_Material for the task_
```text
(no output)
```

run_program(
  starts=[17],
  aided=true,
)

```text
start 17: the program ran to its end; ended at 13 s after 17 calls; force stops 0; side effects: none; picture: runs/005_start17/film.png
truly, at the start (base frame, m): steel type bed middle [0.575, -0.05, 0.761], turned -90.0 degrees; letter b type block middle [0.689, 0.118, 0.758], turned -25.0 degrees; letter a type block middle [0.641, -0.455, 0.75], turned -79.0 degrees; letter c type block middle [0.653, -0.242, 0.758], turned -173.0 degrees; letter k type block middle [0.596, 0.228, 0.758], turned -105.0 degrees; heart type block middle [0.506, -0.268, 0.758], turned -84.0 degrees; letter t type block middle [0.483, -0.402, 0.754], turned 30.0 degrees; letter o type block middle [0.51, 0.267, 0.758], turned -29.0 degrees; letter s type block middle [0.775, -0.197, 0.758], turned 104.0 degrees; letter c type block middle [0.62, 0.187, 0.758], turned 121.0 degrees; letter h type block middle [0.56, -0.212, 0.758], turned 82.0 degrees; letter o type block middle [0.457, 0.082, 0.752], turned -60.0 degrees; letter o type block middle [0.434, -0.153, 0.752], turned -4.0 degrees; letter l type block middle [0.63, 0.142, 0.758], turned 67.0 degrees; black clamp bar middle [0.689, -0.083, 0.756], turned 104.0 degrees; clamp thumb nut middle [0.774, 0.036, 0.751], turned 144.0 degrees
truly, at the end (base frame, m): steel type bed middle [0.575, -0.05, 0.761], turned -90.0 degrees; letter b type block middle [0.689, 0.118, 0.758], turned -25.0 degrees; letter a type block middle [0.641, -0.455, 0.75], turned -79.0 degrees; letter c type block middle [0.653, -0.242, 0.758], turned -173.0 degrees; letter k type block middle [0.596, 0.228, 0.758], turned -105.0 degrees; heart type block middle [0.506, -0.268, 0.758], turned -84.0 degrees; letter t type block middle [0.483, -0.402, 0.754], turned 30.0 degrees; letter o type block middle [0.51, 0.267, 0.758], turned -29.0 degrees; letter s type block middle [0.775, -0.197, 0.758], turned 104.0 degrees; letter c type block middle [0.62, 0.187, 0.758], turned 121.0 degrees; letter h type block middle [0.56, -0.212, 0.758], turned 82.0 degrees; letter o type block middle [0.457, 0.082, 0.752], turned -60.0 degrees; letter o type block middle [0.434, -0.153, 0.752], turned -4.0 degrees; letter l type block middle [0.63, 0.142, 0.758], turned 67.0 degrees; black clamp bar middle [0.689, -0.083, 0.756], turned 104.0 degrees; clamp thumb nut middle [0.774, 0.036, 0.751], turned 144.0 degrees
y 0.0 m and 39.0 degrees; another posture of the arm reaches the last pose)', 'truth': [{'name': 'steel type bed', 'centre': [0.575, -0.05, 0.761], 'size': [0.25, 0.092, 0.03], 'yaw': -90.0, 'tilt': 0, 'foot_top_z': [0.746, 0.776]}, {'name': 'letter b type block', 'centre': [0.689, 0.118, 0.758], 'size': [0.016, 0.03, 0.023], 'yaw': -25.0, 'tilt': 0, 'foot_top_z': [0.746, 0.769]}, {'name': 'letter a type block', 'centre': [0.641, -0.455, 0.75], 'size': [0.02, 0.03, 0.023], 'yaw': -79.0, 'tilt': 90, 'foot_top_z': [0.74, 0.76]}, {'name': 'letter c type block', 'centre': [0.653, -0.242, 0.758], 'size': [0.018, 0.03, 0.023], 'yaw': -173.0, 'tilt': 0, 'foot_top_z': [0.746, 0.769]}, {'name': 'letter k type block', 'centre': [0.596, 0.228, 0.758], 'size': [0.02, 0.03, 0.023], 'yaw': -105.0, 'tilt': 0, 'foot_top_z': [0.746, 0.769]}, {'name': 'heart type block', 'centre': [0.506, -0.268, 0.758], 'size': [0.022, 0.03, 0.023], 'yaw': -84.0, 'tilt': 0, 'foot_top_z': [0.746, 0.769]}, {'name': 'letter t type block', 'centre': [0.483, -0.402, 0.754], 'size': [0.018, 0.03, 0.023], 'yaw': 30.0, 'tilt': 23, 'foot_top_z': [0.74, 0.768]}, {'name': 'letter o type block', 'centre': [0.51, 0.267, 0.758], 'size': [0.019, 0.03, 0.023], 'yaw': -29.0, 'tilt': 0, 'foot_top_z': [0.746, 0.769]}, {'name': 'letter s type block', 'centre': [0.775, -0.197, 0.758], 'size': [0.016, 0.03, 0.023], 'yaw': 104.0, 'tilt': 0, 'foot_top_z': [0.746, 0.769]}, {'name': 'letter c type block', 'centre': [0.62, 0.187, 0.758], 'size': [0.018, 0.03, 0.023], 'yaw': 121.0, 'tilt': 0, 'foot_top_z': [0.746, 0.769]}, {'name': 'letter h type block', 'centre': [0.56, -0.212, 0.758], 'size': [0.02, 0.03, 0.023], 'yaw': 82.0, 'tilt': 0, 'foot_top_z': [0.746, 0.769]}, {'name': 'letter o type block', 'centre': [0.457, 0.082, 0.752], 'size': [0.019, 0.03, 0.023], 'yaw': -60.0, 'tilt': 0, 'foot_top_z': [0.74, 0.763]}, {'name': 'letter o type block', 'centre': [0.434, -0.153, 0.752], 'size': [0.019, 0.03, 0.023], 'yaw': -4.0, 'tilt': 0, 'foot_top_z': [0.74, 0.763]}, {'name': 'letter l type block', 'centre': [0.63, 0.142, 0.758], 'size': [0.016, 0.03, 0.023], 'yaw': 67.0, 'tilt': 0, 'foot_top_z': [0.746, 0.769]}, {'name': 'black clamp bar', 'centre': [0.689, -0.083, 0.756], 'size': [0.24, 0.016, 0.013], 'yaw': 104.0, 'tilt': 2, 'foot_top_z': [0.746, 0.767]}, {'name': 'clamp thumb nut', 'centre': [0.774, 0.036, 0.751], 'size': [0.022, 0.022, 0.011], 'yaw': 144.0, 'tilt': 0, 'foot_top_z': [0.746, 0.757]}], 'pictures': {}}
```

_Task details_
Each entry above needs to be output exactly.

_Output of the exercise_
```text
(no output)
```

run_program(
  starts=[17],
  aided=true,
)

```text
start 17: the program ran to its end; ended at 13 s after 17 calls; force stops 0; side effects: none; picture: runs/005_start17/film.png
truly, at the start (base frame, m): steel type bed middle [0.575, -0.05, 0.761], turned -90.0 degrees; letter b type block middle [0.689, 0.118, 0.758], turned -25.0 degrees; letter a type block middle [0.641, -0.455, 0.75], turned -79.0 degrees; letter c type block middle [0.653, -0.242, 0.758], turned -173.0 degrees; letter k type block middle [0.596, 0.228, 0.758], turned -105.0 degrees; heart type block middle [0.506, -0.268, 0.758], turned -84.0 degrees; letter t type block middle [0.483, -0.402, 0.754], turned 30.0 degrees; letter o type block middle [0.51, 0.267, 0.758], turned -29.0 degrees; letter s type block middle [0.775, -0.197, 0.758], turned 104.0 degrees; letter c type block middle [0.62, 0.187, 0.758], turned 121.0 degrees; letter h type block middle [0.56, -0.212, 0.758], turned 82.0 degrees; letter o type block middle [0.457, 0.082, 0.752], turned -60.0 degrees; letter o type block middle [0.434, -0.153, 0.752], turned -4.0 degrees; letter l type block middle [0.63, 0.142, 0.758], turned 67.0 degrees; black clamp bar middle [0.689, -0.083, 0.756], turned 104.0 degrees; clamp thumb nut middle [0.774, 0.036, 0.751], turned 144.0 degrees
truly, at the end (base frame, m): steel type bed middle [0.575, -0.05, 0.761], turned -90.0 degrees; letter b type block middle [0.689, 0.118, 0.758], turned -25.0 degrees; letter a type block middle [0.641, -0.455, 0.75], turned -79.0 degrees; letter c type block middle [0.653, -0.242, 0.758], turned -173.0 degrees; letter k type block middle [0.596, 0.228, 0.758], turned -105.0 degrees; heart type block middle [0.506, -0.268, 0.758], turned -84.0 degrees; letter t type block middle [0.483, -0.402, 0.754], turned 30.0 degrees; letter o type block middle [0.51, 0.267, 0.758], turned -29.0 degrees; letter s type block middle [0.775, -0.197, 0.758], turned 104.0 degrees; letter c type block middle [0.62, 0.187, 0.758], turned 121.0 degrees; letter h type block middle [0.56, -0.212, 0.758], turned 82.0 degrees; letter o type block middle [0.457, 0.082, 0.752], turned -60.0 degrees; letter o type block middle [0.434, -0.153, 0.752], turned -4.0 degrees; letter l type block middle [0.63, 0.142, 0.758], turned 67.0 degrees; black clamp bar middle [0.689, -0.083, 0.756], turned 104.0 degrees; clamp thumb nut middle [0.774, 0.036, 0.751], turned 144.0 degrees
y 0.0 m and 39.0 degrees; another posture of the arm reaches the last pose)', 'truth': [{'name': 'steel type bed', 'centre': [0.575, -0.05, 0.761], 'size': [0.25, 0.092, 0.03], 'yaw': -90.0, 'tilt': 0, 'foot_top_z': [0.746, 0.776]}, {'name': 'letter b type block', 'centre': [0.689, 0.118, 0.758], 'size': [0.016, 0.03, 0.023], 'yaw': -25.0, 'tilt': 0, 'foot_top_z': [0.746, 0.769]}, {'name': 'letter a type block', 'centre': [0.641, -0.455, 0.75], 'size': [0.02, 0.03, 0.023], 'yaw': -79.0, 'tilt': 90, 'foot_top_z': [0.74, 0.76]}, {'name': 'letter c type block', 'centre': [0.653, -0.242, 0.758], 'size': [0.018, 0.03, 0.023], 'yaw': -173.0, 'tilt': 0, 'foot_top_z': [0.746, 0.769]}, {'name': 'letter k type block', 'centre': [0.596, 0.228, 0.758], 'size': [0.02, 0.03, 0.023], 'yaw': -105.0, 'tilt': 0, 'foot_top_z': [0.746, 0.769]}, {'name': 'heart type block', 'centre': [0.506, -0.268, 0.758], 'size': [0.022, 0.03, 0.023], 'yaw': -84.0, 'tilt': 0, 'foot_top_z': [0.746, 0.769]}, {'name': 'letter t type block', 'centre': [0.483, -0.402, 0.754], 'size': [0.018, 0.03, 0.023], 'yaw': 30.0, 'tilt': 23, 'foot_top_z': [0.74, 0.768]}, {'name': 'letter o type block', 'centre': [0.51, 0.267, 0.758], 'size': [0.019, 0.03, 0.023], 'yaw': -29.0, 'tilt': 0, 'foot_top_z': [0.746, 0.769]}, {'name': 'letter s type block', 'centre': [0.775, -0.197, 0.758], 'size': [0.016, 0.03, 0.023], 'yaw': 104.0, 'tilt': 0, 'foot_top_z': [0.746, 0.769]}, {'name': 'letter c type block', 'centre': [0.62, 0.187, 0.758], 'size': [0.018, 0.03, 0.023], 'yaw': 121.0, 'tilt': 0, 'foot_top_z': [0.746, 0.769]}, {'name': 'letter h type block', 'centre': [0.56, -0.212, 0.758], 'size': [0.02, 0.03, 0.023], 'yaw': 82.0, 'tilt': 0, 'foot_top_z': [0.746, 0.769]}, {'name': 'letter o type block', 'centre': [0.457, 0.082, 0.752], 'size': [0.019, 0.03, 0.023], 'yaw': -60.0, 'tilt': 0, 'foot_top_z': [0.74, 0.763]}, {'name': 'letter o type block', 'centre': [0.434, -0.153, 0.752], 'size': [0.019, 0.03, 0.023], 'yaw': -4.0, 'tilt': 0, 'foot_top_z': [0.74, 0.763]}, {'name': 'letter l type block', 'centre': [0.63, 0.142, 0.758], 'size': [0.016, 0.03, 0.023], 'yaw': 67.0, 'tilt': 0, 'foot_top_z': [0.746, 0.769]}, {'name': 'black clamp bar', 'centre': [0.689, -0.083, 0.756], 'size': [0.24, 0.016, 0.013], 'yaw': 104.0, 'tilt': 2, 'foot_top_z': [0.746, 0.767]}, {'name': 'clamp thumb nut', 'centre': [0.774, 0.036, 0.751], 'size': [0.022, 0.022, 0.011], 'yaw': 144.0, 'tilt': 0, 'foot_top_z': [0.746, 0.757]}], 'pictures': {}}
```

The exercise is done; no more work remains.